In the P.Q. Nguyen and I.E. Shparlinski, The Insecurity of the Digital Signature Algorithm with Partially Known Nonces, Journal of Cryptology, vol. 15, no. 3, pp. 151–176, Springer, 2002 on the page 157 the author says:
This is done by considering the (d + 1)-dimensional lattice $L(q, \ell, t_1,..., t_d)$ spanned by the rows of the following matrix:
$\begin{pmatrix} q & 0 & \dots & 0 & 0 \\ 0 & q & \ddots & \vdots & \vdots \\ \vdots & \ddots & \ddots & 0 & \vdots \\ 0 & \dots & 0 & q & 0 \\ t_1 & \dots & \dots & t_d & 1/2^{\ell+1} \end{pmatrix}$
How $L(q, \ell, t_1,..., t_d)$ might be (d+1) dimensional? (It has d+2 dimensions: q, $\ell$ and d numbers of t)
How lattice can be spanned by the rows of the matrix?

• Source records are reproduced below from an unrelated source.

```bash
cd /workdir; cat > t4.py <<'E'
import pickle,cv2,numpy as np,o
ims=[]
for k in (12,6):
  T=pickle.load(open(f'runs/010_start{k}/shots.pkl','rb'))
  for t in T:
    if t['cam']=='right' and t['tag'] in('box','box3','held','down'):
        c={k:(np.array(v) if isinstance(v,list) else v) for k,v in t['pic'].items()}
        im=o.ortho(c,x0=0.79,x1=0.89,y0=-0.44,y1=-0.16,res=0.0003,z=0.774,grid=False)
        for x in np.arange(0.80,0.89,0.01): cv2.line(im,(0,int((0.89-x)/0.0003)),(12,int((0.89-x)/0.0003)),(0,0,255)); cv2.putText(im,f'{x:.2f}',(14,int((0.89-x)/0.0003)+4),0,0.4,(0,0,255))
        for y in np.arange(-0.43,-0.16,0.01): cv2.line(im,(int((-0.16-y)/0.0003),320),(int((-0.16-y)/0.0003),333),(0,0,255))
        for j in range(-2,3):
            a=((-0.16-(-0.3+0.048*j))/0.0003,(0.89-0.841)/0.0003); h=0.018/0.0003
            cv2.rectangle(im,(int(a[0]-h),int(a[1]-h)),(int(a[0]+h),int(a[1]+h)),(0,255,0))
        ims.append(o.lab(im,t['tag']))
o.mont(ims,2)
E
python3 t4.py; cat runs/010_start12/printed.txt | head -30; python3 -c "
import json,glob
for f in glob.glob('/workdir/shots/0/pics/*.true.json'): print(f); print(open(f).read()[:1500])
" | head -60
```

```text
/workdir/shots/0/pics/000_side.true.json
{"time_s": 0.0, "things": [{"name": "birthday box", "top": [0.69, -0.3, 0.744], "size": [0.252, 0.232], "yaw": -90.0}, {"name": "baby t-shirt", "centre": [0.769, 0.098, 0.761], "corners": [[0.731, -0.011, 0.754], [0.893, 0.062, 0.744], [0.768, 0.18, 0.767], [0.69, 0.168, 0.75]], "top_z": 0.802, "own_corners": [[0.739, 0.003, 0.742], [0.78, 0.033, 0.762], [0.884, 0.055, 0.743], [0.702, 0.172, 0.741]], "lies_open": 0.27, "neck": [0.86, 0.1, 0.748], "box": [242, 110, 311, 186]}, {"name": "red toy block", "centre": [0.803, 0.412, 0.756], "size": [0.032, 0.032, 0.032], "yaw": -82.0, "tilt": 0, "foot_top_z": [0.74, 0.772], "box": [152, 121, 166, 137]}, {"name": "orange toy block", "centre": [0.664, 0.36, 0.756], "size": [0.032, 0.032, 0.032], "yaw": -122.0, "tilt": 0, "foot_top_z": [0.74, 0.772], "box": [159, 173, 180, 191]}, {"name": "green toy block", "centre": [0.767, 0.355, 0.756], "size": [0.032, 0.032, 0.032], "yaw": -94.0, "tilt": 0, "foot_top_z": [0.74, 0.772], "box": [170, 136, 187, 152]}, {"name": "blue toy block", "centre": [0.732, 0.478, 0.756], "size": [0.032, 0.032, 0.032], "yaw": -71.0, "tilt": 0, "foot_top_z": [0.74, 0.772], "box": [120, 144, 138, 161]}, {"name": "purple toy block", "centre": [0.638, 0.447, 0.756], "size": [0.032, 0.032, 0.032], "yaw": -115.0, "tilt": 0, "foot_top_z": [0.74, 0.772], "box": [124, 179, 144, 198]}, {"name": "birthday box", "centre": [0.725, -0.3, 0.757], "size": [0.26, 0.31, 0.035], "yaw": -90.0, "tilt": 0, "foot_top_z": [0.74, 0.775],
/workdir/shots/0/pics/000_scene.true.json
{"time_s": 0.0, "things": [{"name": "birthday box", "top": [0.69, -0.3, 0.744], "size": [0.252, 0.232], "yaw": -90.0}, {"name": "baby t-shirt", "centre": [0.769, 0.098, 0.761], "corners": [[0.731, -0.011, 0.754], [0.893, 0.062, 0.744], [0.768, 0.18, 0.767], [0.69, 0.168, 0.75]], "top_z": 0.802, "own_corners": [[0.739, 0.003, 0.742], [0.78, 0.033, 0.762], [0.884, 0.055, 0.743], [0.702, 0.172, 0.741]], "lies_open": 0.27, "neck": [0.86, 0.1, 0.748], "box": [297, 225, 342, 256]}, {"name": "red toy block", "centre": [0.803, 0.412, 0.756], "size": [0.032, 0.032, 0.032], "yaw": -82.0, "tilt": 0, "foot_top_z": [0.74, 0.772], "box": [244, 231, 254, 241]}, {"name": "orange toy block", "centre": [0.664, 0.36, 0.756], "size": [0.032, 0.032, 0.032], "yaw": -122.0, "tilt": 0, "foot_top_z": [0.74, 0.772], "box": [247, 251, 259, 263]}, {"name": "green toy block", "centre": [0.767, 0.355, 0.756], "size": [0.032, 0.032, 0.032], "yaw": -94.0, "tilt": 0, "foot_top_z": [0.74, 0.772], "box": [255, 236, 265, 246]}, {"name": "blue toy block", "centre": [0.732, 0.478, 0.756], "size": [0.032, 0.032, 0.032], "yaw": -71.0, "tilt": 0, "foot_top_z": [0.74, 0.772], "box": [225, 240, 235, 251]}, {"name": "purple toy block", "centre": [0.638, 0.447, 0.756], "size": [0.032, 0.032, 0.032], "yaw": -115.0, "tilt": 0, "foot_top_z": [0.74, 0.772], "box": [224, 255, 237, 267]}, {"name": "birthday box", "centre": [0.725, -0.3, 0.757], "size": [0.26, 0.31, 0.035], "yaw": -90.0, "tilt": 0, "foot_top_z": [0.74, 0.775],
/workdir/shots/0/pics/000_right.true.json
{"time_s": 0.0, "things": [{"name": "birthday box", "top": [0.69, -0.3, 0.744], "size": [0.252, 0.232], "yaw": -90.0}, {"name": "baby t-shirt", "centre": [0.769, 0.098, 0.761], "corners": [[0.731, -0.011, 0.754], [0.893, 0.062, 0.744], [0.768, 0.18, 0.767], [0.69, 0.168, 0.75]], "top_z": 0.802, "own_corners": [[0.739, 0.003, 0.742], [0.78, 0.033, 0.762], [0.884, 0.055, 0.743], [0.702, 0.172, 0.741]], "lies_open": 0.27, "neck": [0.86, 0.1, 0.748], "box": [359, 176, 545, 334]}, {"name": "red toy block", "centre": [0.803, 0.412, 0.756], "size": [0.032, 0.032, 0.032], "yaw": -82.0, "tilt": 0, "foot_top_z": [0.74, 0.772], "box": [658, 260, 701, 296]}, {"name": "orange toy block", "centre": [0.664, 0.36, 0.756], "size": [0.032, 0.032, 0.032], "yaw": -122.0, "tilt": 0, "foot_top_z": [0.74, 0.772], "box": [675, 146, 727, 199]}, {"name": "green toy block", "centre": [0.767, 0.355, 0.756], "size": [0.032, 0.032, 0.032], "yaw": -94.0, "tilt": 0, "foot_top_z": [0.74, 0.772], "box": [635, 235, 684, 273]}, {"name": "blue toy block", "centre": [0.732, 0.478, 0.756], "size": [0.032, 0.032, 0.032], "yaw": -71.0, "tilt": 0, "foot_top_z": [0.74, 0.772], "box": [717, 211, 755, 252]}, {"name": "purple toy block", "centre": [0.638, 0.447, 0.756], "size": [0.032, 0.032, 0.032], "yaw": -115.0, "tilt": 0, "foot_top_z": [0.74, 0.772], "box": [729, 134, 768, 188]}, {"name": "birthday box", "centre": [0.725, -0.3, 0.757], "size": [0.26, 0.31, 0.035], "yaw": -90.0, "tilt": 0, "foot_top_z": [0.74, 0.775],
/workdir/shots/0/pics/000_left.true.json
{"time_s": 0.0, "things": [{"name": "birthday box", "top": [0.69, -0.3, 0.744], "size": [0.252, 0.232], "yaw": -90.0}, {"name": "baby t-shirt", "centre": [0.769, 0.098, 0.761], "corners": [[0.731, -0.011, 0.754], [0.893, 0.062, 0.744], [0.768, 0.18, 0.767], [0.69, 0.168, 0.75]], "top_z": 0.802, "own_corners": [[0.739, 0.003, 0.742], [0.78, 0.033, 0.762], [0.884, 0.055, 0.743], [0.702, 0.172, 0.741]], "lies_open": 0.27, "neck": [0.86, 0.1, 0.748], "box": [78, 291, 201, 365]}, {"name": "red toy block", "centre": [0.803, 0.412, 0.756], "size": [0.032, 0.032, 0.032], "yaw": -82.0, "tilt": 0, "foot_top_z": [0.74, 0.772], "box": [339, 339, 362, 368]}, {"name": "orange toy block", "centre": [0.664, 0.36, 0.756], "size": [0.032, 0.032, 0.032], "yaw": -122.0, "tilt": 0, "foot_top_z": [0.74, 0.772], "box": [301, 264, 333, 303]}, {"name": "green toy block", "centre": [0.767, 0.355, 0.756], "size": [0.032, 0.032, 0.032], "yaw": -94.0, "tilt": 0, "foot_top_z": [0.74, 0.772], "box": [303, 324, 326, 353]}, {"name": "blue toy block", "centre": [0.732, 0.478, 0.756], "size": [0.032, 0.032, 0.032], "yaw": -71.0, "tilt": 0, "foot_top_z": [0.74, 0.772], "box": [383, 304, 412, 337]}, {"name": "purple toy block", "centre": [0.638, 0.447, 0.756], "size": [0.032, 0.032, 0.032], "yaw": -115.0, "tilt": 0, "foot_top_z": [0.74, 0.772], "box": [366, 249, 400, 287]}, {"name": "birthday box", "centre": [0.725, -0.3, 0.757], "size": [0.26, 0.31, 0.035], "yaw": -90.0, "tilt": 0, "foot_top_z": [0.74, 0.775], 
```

What does it means? Maybe that means that we need to multiply the matrix by the basis (in vector-column representation) of the lattice?
(Please give the answer or point the to literature)
For the first question, I understand, that $q, \ell, t_1,..., t_d$ is the parameters not a dimension.